Global opinion has stopped believing in the fairy tale of Chinese perma-growth.
Fifteen years ago, I attended a panel session in Davos with a leading Chinese demographer who predicted that his country’s ageing crisis would prove so overwhelming that the elderly would be sent onto the ice to die - figuratively speaking, he meant mass euthanasia.
Let us hope that we are not seeing this Darwinian cull in action. Consultants Airfinity concluded last month that 1.3 million to 2.1 million could die, but that was based on maximum infections of 279 million.
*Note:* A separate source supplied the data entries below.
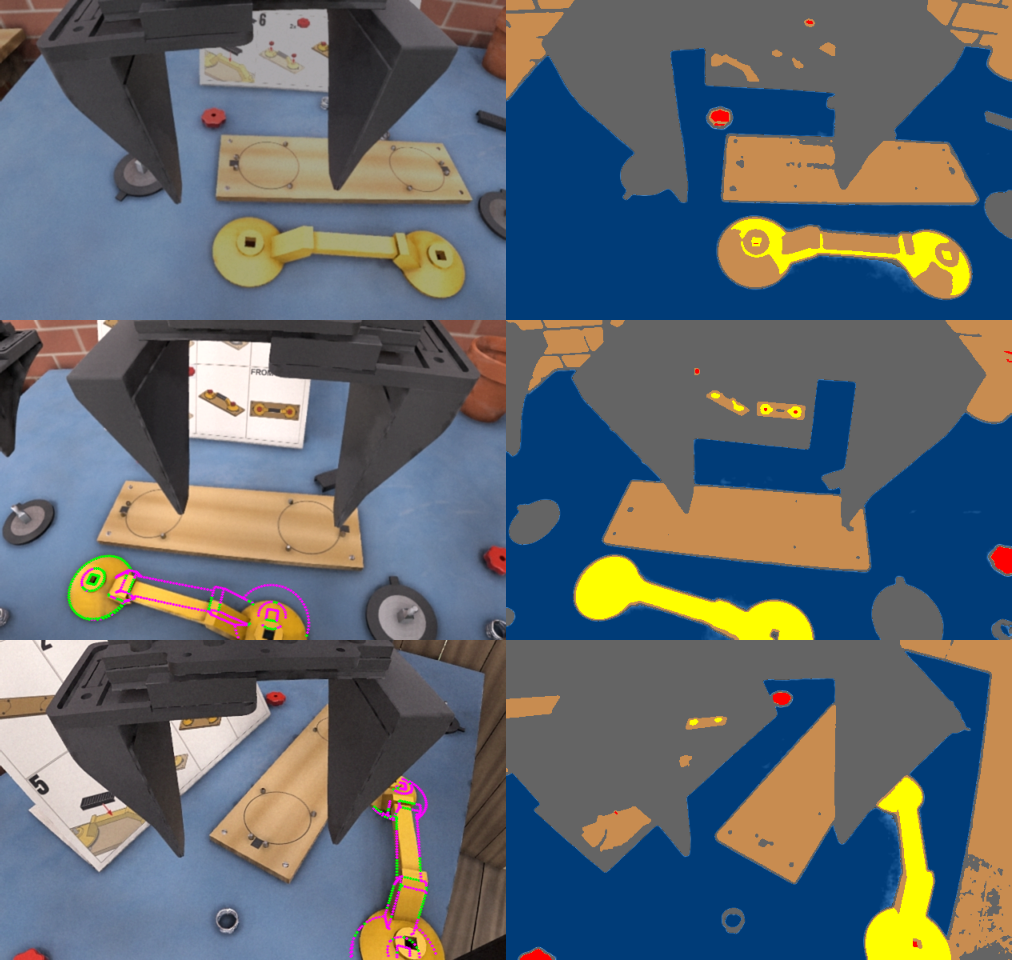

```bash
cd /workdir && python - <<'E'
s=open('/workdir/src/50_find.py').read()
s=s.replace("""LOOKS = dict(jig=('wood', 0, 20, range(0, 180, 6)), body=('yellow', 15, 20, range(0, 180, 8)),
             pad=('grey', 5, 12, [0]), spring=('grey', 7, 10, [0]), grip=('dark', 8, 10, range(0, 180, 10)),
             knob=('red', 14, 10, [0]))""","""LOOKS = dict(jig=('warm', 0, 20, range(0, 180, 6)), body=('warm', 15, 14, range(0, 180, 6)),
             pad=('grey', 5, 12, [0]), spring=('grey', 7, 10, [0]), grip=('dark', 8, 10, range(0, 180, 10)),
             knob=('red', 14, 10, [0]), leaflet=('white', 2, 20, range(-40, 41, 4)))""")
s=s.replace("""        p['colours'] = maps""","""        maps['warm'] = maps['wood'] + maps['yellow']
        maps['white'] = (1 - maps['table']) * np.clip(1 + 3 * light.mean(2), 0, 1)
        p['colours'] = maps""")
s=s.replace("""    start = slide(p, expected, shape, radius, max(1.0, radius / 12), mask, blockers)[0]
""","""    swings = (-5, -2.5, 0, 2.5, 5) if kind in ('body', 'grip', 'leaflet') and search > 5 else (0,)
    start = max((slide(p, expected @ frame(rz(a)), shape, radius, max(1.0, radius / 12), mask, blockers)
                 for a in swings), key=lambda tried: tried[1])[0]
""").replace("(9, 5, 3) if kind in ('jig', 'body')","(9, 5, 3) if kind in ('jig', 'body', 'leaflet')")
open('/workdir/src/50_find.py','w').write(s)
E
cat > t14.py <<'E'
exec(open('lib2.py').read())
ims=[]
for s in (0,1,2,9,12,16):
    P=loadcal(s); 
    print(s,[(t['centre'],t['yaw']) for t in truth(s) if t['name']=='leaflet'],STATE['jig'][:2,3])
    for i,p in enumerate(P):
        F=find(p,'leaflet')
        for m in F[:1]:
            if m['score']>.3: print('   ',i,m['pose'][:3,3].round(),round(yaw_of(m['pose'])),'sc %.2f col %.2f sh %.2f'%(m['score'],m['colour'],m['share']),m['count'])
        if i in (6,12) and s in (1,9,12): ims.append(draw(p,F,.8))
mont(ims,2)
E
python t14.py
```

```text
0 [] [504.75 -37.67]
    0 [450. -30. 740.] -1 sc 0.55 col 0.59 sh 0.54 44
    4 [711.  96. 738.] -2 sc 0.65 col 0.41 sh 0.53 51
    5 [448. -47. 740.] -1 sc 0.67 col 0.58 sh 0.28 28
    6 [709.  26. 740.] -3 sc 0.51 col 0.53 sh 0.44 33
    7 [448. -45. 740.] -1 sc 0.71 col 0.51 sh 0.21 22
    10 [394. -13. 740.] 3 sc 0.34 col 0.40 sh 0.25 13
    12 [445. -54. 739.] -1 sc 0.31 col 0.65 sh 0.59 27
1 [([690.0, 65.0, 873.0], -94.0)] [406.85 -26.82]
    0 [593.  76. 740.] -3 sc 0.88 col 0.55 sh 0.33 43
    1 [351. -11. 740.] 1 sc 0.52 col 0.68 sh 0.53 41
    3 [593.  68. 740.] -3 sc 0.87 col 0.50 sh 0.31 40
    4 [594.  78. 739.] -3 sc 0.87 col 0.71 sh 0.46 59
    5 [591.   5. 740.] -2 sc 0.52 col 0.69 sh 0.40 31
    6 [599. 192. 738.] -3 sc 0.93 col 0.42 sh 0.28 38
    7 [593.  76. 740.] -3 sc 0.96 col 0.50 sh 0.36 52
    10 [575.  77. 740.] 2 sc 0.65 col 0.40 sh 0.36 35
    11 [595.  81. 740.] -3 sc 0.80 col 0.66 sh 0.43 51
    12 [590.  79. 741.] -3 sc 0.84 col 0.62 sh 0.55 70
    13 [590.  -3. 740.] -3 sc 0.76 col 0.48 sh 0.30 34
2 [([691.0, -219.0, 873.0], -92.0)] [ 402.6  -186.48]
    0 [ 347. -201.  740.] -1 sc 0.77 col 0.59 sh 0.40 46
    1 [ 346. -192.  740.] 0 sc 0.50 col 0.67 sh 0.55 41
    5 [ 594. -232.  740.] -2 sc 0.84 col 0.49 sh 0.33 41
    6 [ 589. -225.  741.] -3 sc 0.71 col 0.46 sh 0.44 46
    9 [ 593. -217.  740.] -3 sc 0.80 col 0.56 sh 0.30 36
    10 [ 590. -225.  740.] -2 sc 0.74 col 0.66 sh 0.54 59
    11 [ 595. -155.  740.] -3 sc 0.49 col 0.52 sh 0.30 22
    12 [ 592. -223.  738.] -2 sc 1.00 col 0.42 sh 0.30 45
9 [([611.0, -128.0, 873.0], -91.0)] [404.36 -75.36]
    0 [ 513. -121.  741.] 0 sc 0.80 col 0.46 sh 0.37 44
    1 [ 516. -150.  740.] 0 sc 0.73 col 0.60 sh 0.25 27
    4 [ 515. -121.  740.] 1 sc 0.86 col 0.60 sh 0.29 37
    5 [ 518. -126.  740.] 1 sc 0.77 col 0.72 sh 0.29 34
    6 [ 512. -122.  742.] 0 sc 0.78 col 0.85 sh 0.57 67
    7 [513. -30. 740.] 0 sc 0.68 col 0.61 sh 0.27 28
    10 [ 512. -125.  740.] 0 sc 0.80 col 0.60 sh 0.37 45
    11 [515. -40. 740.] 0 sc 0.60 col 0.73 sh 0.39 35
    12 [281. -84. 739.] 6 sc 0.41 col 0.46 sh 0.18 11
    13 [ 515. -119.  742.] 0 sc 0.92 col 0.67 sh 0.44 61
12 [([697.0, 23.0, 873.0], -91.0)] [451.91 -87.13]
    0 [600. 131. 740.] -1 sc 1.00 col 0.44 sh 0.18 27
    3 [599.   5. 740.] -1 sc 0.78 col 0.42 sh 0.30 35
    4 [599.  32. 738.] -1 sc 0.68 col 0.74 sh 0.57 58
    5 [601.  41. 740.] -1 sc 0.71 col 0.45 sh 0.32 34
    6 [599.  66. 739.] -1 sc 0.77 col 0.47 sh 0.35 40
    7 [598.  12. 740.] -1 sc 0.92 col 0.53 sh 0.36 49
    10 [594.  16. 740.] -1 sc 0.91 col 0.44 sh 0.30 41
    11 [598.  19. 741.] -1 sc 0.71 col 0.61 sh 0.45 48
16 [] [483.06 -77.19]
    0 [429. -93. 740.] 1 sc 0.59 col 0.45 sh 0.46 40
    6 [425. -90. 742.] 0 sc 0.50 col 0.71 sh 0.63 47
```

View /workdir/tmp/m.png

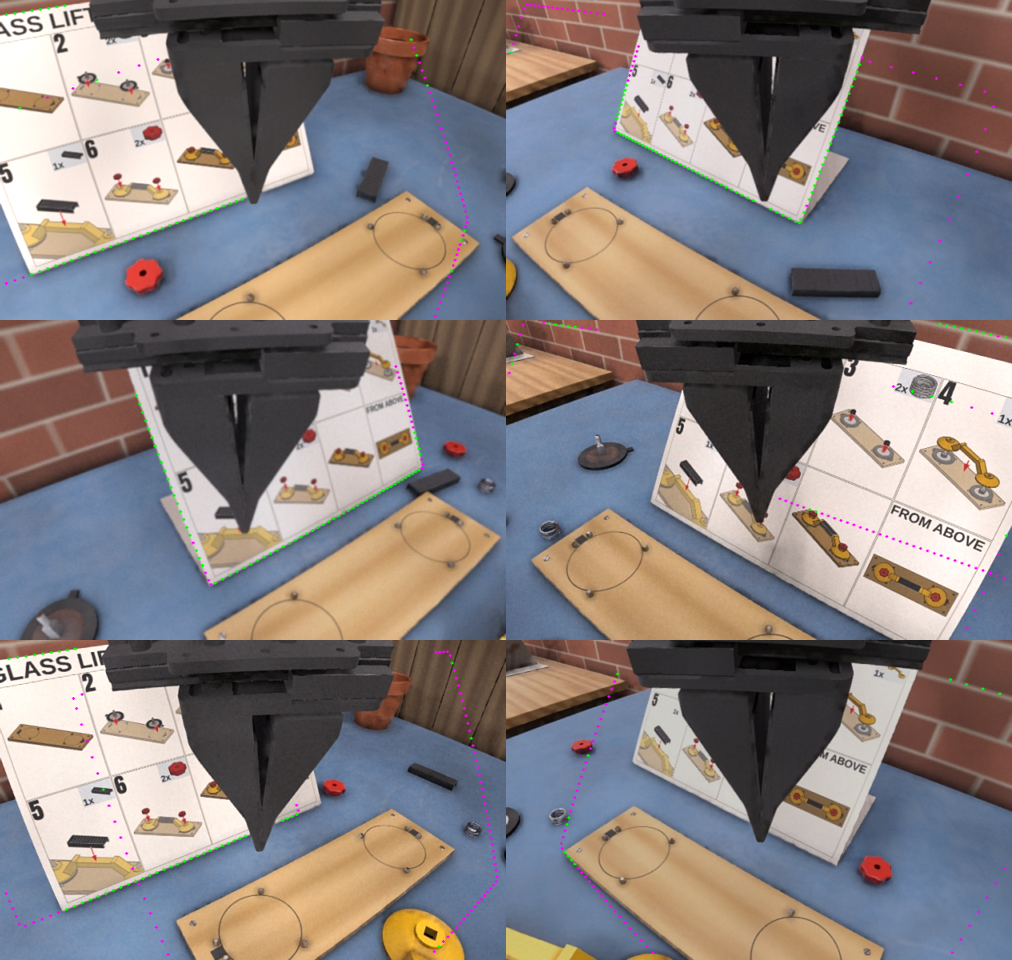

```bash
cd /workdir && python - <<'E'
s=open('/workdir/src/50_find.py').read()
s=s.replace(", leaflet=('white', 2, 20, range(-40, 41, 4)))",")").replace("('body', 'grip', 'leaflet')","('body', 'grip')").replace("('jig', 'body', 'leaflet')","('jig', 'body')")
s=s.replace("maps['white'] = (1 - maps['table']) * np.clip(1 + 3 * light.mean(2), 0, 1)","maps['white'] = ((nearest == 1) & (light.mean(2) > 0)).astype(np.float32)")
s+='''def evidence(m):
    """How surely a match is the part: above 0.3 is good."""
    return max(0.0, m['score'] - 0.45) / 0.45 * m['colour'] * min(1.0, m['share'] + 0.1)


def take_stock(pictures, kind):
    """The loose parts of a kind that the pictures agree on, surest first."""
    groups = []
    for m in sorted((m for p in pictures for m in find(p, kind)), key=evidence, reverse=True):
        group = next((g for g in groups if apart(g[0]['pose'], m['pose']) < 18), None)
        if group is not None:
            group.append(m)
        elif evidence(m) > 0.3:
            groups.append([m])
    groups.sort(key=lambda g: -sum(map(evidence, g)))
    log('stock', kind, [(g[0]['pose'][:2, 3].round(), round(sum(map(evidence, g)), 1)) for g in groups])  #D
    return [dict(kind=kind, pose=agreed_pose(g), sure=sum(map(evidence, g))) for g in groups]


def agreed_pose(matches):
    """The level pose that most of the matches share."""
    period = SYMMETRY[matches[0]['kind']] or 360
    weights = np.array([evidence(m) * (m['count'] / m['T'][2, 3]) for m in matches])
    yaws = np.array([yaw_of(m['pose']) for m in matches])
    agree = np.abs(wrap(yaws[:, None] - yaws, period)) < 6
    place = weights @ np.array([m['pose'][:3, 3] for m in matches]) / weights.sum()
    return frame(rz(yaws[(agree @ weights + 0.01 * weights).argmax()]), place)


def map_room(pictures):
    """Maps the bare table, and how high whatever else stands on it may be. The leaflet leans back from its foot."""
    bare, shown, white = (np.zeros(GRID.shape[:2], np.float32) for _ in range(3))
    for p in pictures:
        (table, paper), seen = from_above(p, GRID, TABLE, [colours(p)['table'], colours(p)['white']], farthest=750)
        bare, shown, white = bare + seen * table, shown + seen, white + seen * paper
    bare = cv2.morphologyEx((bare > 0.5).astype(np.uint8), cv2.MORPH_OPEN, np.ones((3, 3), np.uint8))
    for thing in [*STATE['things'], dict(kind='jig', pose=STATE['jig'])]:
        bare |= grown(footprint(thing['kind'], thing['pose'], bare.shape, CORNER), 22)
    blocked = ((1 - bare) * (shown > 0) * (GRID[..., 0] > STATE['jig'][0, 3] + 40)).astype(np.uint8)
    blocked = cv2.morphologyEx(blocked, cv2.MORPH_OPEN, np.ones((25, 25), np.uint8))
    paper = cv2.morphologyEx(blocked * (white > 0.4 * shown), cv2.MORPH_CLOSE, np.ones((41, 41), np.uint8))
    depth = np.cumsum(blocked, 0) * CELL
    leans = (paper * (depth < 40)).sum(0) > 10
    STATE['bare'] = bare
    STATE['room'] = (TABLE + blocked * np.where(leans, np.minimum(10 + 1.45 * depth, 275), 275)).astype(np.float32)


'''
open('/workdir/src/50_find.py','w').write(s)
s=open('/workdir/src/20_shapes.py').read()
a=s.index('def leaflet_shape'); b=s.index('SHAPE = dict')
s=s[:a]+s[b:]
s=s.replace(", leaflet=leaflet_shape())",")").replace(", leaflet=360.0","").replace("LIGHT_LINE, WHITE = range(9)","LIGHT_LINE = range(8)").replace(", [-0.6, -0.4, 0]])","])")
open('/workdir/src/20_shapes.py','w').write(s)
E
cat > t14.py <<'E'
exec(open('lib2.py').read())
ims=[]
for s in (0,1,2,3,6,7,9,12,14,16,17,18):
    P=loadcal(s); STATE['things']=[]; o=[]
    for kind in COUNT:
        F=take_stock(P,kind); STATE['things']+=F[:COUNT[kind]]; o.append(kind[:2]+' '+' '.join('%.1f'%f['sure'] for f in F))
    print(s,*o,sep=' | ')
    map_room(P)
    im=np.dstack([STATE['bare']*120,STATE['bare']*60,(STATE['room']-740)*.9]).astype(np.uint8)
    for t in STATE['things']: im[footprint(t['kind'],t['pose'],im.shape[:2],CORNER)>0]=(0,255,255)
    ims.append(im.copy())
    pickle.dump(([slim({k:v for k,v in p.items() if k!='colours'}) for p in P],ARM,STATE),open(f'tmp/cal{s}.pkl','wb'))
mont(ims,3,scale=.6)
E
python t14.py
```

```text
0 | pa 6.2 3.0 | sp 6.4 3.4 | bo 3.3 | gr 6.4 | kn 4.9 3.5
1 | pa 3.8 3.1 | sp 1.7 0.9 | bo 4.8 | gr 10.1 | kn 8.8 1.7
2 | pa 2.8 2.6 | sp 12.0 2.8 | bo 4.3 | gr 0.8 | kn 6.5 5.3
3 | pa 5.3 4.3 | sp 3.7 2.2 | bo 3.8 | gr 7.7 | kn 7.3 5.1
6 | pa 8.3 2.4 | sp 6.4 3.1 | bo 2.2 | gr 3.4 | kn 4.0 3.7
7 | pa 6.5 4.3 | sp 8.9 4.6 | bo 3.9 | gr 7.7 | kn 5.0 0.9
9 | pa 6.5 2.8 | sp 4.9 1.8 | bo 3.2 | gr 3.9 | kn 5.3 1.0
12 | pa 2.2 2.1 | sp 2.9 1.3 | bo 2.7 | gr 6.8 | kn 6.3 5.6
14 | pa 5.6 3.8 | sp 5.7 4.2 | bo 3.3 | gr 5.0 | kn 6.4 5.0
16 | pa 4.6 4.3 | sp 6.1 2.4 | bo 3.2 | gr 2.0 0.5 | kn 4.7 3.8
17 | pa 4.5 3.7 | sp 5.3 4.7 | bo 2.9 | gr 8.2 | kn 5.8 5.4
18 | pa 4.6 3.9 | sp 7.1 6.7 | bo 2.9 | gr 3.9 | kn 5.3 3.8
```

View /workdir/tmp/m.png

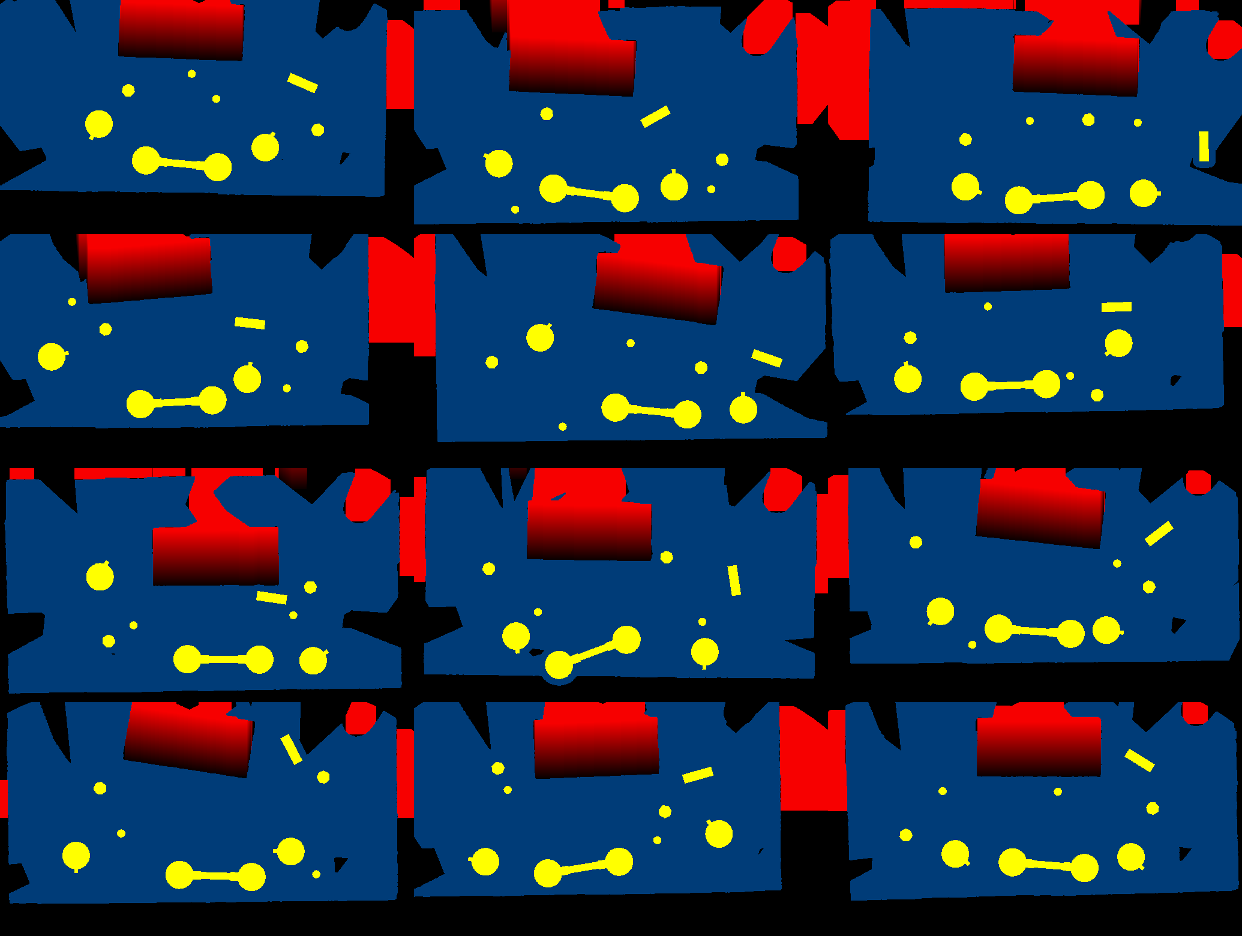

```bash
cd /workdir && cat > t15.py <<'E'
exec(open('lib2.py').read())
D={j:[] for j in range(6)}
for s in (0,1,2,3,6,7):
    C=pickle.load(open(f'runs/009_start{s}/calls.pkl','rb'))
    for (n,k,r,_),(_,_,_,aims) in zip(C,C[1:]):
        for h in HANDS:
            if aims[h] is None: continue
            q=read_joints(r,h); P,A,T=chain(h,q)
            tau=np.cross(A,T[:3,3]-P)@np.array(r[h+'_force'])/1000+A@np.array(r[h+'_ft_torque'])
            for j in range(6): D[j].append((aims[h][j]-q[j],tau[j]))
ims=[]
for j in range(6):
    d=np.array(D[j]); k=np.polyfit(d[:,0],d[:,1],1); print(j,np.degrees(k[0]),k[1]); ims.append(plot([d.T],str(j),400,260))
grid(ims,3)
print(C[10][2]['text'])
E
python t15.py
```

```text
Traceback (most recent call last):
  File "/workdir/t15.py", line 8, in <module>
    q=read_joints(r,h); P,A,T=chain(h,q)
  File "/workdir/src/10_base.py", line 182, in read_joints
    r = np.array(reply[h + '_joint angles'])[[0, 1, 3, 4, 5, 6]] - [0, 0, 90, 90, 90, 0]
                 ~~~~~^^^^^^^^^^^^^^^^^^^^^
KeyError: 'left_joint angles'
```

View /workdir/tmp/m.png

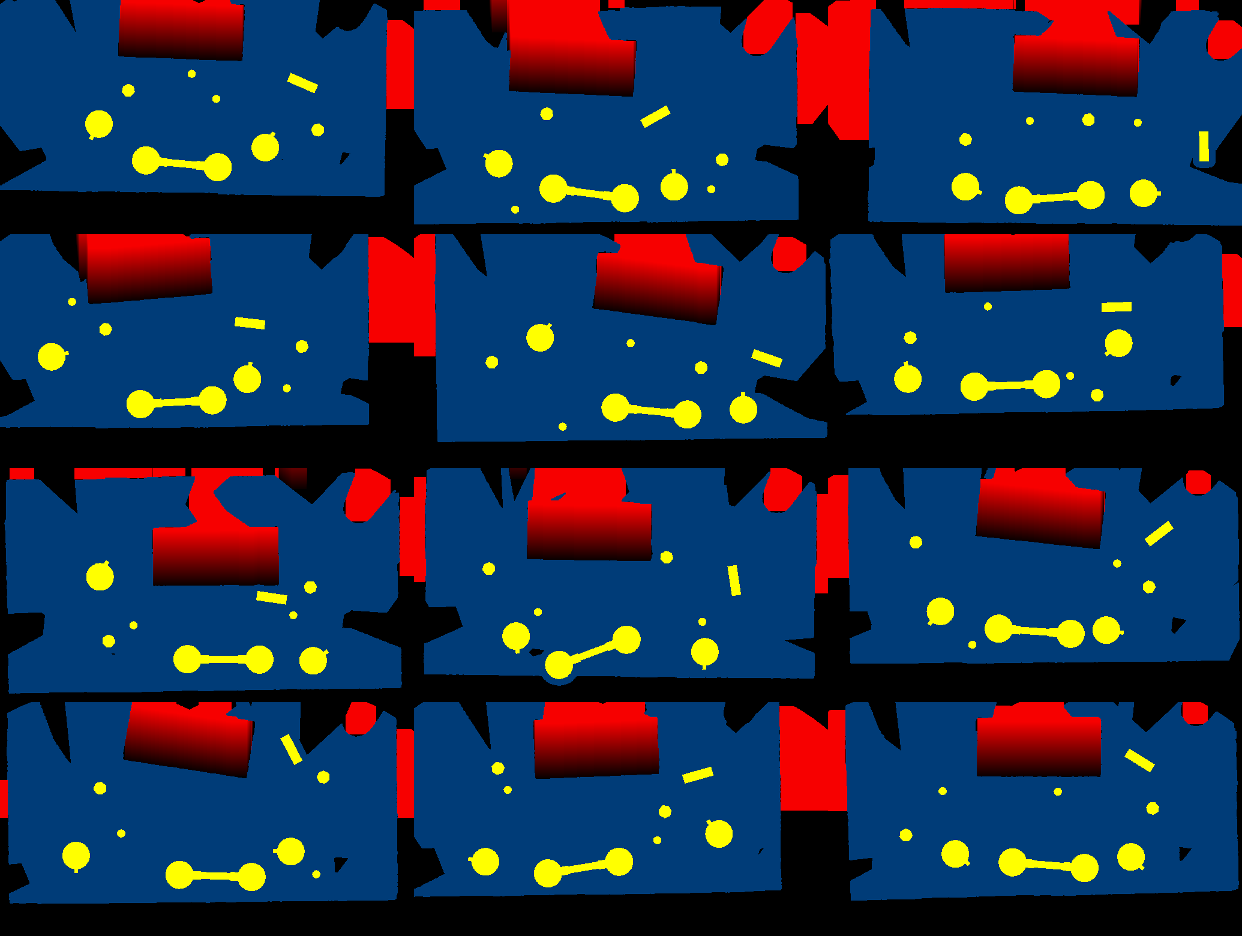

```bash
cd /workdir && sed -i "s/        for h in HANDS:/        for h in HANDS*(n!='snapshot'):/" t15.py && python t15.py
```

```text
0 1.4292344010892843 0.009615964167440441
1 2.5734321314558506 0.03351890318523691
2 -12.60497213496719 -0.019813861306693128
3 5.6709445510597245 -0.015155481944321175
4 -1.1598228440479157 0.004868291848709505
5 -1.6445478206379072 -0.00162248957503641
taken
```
Feng Zijian, ex-deputy director of China’s Centre for Disease Control, thinks infections are more likely to top 800 million, or 60 per cent of the population.
Whatever the grim tally, the coming weeks are going to change the world’s view of Xi’s China, and it coincides with a change in economic perception: global opinion has stopped believing in the fairy tale of Chinese perma-growth. The fence-sitters of the international system - what we used to call non-aligned countries - no longer think it quite so inevitable that China will displace the US as economic and regulatory hegemon by mid-century. The Saudis may be raising their geopolitical bets on China, but others are quietly hedging.
The economic rot set in before Xi. The Party leadership misread the Lehman crisis of 2008, supposing it to be a fundamental crisis of American laissez-faire capitalism and a vindication of state-directed Leninist capitalism. But it was China that suffered the deeper damage. The effect was to side-line reformers warning that China would slip into the middle income trap if it clung too long to an exhausted catch-up model.
Xi has finished the job, more or less guaranteeing the collapse in China’s growth rate by subjecting the productive part of the economy to the same sledgehammer methods used against COVID.
His assault on tech companies and private enterprise - installing party commissars at every level of management - is systematically undermining the market dynamism nurtured by Deng Xiaoping 40 years ago. But such is the logic of a totalitarian party that lives chiefly for its own perpetuation. It cannot give up the state-owned industrial behemoths that serve as a patronage machine for the cadres and a lever of political control; nor can it allow commercial fiefdoms such as Jack Ma’s Alibaba to emerge as a rival centres of power.
It has been a bad year for China and for the alliance of autocracies. Iran is beyond the point of pre-insurrection. Russia has been exposed as a second-rate military power with a deranged political culture. The West has shown the long-reach of its economic, financial, and maritime power - almost irresistible when the whole G7 acts unison - and has shown the superiority of its military technology and signals intelligence. Oppose that if you dare.
Was Francis Fukuyama so wrong after all in The End of History? Liberal democracy may not be the end state of human political progress, but it may well have more staying power than the dictatorships this century.